Kosten für Renovierungsarbeiten
Die Kosten für Renovierungsarbeiten können sich erheblich je nach Umfang und Art der Arbeiten unterscheiden. Im Folgenden sind beispielhafte Kosten aufgeführt:
| Renovierungsobjekt | Kosten ohne Eigenleistung | Kosten mit Eigenleistung |
|---|---|---|
| Malerarbeiten pro Quadratmeter | 15 Euro | 5 Euro |
| Umsetzung moderner Designelemente | 50 Euro | 20 Euro |
| Gesamtkosten bei 100 m² | 1500 Euro | 500 Euro |
Wenn Mieter die Arbeiten selbst durchführen, können sie bis zu 66 % der Kosten sparen. Allerdings müssen die Arbeiten fachgerecht ausgeführt werden, um Streit mit dem Vermieter zu vermeiden.

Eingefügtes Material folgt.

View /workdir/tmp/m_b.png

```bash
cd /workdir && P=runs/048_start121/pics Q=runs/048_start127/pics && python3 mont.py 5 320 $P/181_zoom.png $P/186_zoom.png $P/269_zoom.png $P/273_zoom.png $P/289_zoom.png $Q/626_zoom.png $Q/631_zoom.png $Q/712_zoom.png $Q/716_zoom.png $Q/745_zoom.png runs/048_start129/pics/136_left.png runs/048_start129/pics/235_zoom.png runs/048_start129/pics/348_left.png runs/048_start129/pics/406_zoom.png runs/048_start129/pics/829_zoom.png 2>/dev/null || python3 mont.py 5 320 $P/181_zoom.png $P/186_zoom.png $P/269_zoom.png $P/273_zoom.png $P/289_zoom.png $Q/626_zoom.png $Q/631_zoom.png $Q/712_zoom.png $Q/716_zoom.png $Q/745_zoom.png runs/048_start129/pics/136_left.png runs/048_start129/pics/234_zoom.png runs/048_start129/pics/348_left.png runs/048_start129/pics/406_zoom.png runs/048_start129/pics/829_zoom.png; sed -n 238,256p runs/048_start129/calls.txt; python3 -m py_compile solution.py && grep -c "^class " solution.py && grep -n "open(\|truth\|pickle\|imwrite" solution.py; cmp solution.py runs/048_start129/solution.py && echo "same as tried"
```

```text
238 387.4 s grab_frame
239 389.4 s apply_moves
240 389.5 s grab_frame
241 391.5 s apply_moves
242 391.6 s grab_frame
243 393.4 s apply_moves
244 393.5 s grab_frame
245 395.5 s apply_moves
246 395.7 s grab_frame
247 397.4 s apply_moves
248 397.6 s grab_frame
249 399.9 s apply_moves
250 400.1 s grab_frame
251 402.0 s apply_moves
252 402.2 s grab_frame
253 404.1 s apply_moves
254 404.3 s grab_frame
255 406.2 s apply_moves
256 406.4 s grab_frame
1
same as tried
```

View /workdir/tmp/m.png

Streitigkeiten bei Renovierungspflichten
Trotz der klaren gesetzlichen Regelungen können Streitigkeiten zwischen Mieter und Vermieter entstehen. Die häufigsten Streitpunkte sind:
Unklare Klauseln im Mietvertrag
Wenn der Mietvertrag unklare oder widersprüchliche Klauseln enthält, kann es zu Streitigkeiten kommen. In solchen Fällen ist eine rechtliche Beratung sinnvoll.Unzufriedenheit mit der Qualität der Renovierung
Wenn der Vermieter die Renovierungsarbeiten nicht anerkennt, kann es zu weiteren Verhandlungen oder sogar zu Gerichtsverfahren kommen.Falsche Farben oder Materialien
Mieter sollten sich für neutrale Farben entscheiden, um Streit mit dem Vermieter zu vermeiden.Unzulässige Vorgaben
Wenn der Vermieter Vorgaben zu Farben, Materialien oder Renovierungsfristen macht, kann er sich auf unwirksame Klauseln berufen.Unverschuldete Schäden
Mieter müssen nur Schäden beheben, die durch sie verursacht wurden. Schäden, die durch den Vermieter oder natürlichen Verschleiß entstanden sind, müssen nicht bezahlt werden.
Fazit
Die Pflicht zur Renovierung einer Mietwohnung hängt stark von der Rechtswirksamkeit der Klauseln im Mietvertrag ab. Viele der üblichen Schönheitsreparaturklauseln sind unwirksam, da sie über das hinausgehen, was zum Erhalt der Wohnqualität notwendig ist. Mieter haben das Recht, die Arbeiten selbst durchzuführen, sofern sie fachgerecht ausgeführt werden. Es ist wichtig, den Mietvertrag sorgfältig zu prüfen und gegebenenfalls rechtliche Beratung in Anspruch zu nehmen.
Mit der Einführung neuer gesetzlicher Regelungen hat sich die Verpflichtung zur Renovierung deutlich eingeschränkt. Mieter müssen nicht mehr in festgelegten Zeitintervallen renovieren und haben mehr Flexibilität bei Farben und Materialien. Praktische Tipps wie die Erstellung eines Renovierungsplans, die Priorisierung von Arbeiten und die Einhaltung einer realistischen Zeitplanung können helfen, den Auszug reibungslos zu gestalten.